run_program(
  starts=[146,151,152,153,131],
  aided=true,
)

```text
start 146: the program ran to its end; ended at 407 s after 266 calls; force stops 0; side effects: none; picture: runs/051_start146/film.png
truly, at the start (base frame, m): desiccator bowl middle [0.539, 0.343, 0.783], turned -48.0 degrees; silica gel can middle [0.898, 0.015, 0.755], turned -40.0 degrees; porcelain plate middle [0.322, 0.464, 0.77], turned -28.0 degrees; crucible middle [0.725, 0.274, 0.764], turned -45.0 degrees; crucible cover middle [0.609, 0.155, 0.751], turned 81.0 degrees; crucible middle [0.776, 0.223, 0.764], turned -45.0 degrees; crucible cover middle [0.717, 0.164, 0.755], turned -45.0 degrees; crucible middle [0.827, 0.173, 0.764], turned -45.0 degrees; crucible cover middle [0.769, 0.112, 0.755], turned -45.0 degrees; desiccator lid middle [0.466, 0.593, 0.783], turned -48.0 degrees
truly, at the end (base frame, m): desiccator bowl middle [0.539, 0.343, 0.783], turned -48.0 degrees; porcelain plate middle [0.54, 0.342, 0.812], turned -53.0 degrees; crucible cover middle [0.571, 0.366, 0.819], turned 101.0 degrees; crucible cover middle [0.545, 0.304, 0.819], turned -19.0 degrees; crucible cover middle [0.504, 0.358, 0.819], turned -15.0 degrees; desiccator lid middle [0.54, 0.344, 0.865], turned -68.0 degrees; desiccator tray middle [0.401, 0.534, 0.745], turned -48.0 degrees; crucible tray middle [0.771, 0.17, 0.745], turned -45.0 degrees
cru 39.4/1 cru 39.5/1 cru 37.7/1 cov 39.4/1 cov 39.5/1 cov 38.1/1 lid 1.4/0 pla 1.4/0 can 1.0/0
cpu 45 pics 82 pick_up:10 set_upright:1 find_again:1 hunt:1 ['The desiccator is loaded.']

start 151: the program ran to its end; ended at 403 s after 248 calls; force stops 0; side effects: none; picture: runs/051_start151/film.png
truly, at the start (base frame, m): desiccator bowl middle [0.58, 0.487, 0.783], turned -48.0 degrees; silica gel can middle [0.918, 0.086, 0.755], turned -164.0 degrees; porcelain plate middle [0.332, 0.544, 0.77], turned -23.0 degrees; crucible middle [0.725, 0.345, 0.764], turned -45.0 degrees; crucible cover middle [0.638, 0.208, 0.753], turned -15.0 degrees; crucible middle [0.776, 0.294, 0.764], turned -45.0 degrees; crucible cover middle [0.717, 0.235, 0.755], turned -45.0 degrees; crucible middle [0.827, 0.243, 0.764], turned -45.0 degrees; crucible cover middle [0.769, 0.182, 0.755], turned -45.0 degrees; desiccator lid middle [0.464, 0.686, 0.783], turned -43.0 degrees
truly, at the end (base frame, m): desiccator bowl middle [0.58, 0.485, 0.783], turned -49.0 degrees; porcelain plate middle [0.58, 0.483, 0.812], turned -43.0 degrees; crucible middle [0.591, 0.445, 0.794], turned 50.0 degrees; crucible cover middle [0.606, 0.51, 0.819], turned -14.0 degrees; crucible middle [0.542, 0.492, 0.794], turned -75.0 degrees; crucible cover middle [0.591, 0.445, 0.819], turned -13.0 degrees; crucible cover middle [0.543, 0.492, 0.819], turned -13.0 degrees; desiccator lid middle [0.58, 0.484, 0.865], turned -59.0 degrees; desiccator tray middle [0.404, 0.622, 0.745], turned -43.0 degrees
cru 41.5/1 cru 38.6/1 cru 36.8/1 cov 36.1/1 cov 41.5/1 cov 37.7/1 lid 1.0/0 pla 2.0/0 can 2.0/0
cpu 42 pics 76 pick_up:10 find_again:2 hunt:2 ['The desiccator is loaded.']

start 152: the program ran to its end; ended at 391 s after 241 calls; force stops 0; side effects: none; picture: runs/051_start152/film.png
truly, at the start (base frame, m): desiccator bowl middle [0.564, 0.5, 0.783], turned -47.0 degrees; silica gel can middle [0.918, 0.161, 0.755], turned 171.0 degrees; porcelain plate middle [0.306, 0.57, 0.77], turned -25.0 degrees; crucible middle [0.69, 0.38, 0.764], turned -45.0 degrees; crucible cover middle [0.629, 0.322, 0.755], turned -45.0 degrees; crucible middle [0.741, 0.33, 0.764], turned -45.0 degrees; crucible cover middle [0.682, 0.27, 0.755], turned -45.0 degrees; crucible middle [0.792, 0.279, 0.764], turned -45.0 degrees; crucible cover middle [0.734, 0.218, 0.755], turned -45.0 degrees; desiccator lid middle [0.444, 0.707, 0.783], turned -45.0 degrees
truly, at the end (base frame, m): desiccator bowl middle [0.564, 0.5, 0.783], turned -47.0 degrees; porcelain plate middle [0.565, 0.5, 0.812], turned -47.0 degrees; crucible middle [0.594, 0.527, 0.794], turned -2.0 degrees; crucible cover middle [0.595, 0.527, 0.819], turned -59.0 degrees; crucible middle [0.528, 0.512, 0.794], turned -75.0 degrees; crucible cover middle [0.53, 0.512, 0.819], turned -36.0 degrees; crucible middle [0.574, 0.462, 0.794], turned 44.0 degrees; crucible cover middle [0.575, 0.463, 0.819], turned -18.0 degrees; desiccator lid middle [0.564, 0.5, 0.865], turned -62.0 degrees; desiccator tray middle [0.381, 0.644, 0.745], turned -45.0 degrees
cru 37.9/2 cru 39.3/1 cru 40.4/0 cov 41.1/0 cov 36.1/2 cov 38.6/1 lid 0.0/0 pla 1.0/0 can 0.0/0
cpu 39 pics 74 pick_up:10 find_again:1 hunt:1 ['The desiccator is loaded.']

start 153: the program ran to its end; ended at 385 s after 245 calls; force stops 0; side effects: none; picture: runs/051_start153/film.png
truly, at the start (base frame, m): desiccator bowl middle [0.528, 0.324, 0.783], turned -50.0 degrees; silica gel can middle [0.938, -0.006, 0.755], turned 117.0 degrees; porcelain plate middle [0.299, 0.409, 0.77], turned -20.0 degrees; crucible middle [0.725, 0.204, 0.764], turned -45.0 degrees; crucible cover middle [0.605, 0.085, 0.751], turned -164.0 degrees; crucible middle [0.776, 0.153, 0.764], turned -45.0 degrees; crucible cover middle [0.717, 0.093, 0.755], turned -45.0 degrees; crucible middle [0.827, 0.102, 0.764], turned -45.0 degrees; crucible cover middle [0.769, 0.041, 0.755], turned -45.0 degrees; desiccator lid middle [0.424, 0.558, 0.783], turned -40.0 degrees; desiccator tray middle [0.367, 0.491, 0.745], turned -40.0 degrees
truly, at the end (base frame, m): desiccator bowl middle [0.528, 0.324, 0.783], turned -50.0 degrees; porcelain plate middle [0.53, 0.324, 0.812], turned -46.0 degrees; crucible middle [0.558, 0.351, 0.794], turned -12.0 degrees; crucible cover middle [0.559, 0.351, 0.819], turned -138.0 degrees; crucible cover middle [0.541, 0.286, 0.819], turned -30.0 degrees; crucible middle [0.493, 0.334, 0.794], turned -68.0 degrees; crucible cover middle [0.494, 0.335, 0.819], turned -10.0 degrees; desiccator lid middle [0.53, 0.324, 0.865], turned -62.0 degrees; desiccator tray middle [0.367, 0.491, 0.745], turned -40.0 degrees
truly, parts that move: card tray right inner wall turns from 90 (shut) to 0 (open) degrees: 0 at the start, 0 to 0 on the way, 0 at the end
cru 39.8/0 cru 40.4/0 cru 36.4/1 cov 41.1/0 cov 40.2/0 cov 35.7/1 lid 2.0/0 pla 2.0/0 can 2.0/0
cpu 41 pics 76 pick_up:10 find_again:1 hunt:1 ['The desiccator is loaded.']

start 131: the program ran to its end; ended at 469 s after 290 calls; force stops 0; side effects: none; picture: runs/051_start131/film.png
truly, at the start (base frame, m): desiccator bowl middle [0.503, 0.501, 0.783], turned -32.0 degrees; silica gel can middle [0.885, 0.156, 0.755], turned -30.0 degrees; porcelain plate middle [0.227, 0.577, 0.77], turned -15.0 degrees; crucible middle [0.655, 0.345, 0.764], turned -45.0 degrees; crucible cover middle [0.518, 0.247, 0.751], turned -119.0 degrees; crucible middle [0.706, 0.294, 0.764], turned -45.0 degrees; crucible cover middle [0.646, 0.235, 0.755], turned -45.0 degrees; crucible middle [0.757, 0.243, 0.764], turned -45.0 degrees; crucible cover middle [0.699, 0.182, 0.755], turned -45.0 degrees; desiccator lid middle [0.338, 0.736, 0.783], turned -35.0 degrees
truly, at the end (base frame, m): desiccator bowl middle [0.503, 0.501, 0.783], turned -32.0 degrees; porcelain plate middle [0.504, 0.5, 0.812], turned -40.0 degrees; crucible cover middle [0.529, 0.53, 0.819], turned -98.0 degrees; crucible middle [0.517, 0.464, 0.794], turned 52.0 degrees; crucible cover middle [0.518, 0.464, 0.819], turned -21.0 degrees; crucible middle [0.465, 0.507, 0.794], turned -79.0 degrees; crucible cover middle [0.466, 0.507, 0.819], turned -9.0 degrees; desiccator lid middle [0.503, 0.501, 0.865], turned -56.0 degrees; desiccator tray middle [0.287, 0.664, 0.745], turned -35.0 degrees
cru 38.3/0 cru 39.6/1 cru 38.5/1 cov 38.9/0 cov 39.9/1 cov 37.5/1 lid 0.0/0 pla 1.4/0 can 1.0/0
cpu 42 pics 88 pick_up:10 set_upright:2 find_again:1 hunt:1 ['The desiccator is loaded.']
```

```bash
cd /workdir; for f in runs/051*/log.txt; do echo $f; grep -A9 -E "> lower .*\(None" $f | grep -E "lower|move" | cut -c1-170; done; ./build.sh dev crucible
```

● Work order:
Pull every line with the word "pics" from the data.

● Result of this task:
cpu 45 pics 82 pick_up:10 set_upright:1 find_again:1 hunt:1 ['The desiccator is loaded.']
cpu 42 pics 76 pick_up:10 find_again:2 hunt:2 ['The desiccator is loaded.']
cpu 39 pics 74 pick_up:10 find_again:1 hunt:1 ['The desiccator is loaded.']
cpu 41 pics 76 pick_up:10 find_again:1 hunt:1 ['The desiccator is loaded.']
cpu 42 pics 88 pick_up:10 set_upright:2 find_again:1 hunt:1 ['The desiccator is loaded.']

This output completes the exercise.